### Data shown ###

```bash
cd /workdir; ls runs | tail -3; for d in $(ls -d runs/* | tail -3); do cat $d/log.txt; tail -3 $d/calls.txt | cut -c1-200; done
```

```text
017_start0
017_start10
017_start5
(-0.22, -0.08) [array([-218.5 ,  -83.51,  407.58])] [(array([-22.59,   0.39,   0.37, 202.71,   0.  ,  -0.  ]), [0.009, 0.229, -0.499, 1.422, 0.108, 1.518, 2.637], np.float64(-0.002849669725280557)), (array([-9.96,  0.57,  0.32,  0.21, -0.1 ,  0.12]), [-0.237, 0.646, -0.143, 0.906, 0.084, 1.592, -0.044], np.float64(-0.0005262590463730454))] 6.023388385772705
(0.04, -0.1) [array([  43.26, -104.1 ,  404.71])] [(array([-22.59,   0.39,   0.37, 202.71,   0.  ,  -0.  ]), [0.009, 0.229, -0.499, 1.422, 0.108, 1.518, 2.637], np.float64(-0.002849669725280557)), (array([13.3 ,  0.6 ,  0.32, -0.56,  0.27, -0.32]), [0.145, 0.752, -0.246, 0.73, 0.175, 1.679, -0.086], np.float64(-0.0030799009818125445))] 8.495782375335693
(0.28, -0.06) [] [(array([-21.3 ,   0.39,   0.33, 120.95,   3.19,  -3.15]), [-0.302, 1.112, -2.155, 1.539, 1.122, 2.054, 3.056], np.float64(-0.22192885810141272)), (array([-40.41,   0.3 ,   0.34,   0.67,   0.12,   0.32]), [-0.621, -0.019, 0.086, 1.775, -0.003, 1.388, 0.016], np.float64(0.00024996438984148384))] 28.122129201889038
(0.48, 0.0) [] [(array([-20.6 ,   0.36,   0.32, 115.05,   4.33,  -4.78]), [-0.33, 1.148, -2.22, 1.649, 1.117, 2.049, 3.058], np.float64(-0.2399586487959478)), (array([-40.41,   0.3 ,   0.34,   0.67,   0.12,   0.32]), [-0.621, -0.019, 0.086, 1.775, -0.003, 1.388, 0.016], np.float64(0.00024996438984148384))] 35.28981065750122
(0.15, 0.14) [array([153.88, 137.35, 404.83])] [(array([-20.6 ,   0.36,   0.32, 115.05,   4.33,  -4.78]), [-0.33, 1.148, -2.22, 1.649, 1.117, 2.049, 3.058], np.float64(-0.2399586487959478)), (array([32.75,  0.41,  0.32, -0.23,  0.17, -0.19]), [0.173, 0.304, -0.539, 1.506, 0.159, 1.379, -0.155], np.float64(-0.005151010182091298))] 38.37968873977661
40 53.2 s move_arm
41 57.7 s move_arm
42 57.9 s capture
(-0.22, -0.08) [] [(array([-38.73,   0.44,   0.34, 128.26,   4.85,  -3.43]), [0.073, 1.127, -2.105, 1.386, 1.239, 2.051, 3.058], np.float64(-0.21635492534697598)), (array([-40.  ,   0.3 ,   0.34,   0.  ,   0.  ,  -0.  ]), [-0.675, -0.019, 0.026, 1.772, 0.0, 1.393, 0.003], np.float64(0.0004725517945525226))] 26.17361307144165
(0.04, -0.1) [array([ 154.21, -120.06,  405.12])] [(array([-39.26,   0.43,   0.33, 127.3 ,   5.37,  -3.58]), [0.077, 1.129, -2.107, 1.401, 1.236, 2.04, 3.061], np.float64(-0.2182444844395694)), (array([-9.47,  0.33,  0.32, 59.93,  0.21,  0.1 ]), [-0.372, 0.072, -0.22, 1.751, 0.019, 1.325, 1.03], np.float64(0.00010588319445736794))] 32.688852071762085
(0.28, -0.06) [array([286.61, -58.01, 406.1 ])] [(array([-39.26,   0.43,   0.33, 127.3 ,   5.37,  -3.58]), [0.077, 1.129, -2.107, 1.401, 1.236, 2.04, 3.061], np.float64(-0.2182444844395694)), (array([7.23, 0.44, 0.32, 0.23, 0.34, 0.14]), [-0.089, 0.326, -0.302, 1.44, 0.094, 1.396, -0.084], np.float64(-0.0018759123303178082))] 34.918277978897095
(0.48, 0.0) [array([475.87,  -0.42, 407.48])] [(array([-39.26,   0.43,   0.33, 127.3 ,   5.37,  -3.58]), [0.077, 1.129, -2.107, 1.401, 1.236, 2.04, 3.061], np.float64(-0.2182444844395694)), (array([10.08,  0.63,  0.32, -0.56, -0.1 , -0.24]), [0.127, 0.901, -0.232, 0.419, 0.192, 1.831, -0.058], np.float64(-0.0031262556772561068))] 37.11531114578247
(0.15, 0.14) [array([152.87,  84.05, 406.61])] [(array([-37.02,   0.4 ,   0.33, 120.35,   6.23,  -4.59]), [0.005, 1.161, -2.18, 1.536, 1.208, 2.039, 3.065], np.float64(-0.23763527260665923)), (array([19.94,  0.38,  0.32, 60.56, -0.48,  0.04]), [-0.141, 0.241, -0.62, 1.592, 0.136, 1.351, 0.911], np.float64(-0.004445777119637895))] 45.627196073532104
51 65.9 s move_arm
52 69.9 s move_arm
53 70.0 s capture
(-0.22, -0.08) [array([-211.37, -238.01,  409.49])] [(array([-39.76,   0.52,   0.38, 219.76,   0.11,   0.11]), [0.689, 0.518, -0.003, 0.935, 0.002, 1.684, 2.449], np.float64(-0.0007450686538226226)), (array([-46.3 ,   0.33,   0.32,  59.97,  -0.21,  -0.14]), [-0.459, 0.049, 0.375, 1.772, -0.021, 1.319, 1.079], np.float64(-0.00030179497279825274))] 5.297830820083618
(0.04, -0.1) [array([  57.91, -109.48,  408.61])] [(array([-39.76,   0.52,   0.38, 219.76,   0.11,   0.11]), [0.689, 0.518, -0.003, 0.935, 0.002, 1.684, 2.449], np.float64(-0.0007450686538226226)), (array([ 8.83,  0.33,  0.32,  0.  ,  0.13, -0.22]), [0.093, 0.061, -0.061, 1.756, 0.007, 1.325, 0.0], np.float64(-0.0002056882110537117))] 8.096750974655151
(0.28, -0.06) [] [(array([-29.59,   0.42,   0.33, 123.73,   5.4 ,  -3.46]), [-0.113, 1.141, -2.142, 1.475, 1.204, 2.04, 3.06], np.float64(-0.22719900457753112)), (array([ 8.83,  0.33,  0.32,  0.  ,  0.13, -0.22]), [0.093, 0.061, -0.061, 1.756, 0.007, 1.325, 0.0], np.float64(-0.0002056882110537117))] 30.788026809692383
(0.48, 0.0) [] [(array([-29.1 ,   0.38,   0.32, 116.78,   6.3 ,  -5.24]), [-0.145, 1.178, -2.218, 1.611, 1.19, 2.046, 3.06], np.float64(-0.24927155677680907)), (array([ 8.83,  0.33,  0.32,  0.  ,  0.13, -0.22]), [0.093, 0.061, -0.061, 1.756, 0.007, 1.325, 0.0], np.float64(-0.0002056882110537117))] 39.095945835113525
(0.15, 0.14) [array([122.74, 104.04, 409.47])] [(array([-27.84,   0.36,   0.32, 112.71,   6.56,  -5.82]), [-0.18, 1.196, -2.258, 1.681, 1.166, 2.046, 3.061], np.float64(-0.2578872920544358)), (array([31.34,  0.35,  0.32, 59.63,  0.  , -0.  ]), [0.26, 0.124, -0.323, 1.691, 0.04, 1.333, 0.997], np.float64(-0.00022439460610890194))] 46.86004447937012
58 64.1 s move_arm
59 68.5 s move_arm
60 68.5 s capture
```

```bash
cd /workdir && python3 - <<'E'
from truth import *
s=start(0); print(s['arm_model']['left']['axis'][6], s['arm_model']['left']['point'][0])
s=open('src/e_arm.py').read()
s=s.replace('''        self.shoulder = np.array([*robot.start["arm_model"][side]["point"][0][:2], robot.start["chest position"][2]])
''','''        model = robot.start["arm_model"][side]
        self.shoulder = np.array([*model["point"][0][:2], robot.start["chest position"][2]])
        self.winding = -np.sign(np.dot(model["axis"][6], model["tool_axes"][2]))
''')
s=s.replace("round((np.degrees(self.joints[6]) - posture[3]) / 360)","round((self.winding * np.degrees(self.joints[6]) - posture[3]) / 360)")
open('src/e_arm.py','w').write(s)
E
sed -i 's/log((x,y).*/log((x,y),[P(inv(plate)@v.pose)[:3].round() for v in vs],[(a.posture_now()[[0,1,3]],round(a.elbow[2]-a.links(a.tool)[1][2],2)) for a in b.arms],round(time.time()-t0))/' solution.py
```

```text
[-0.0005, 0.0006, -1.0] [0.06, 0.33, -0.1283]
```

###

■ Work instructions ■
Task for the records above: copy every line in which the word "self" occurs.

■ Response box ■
s=s.replace('''        self.shoulder = np.array([*robot.start["arm_model"][side]["point"][0][:2], robot.start["chest position"][2]])
        self.shoulder = np.array([*model["point"][0][:2], robot.start["chest position"][2]])
        self.winding = -np.sign(np.dot(model["axis"][6], model["tool_axes"][2]))
s=s.replace("round((np.degrees(self.joints[6]) - posture[3]) / 360)","round((self.winding * np.degrees(self.joints[6]) - posture[3]) / 360)")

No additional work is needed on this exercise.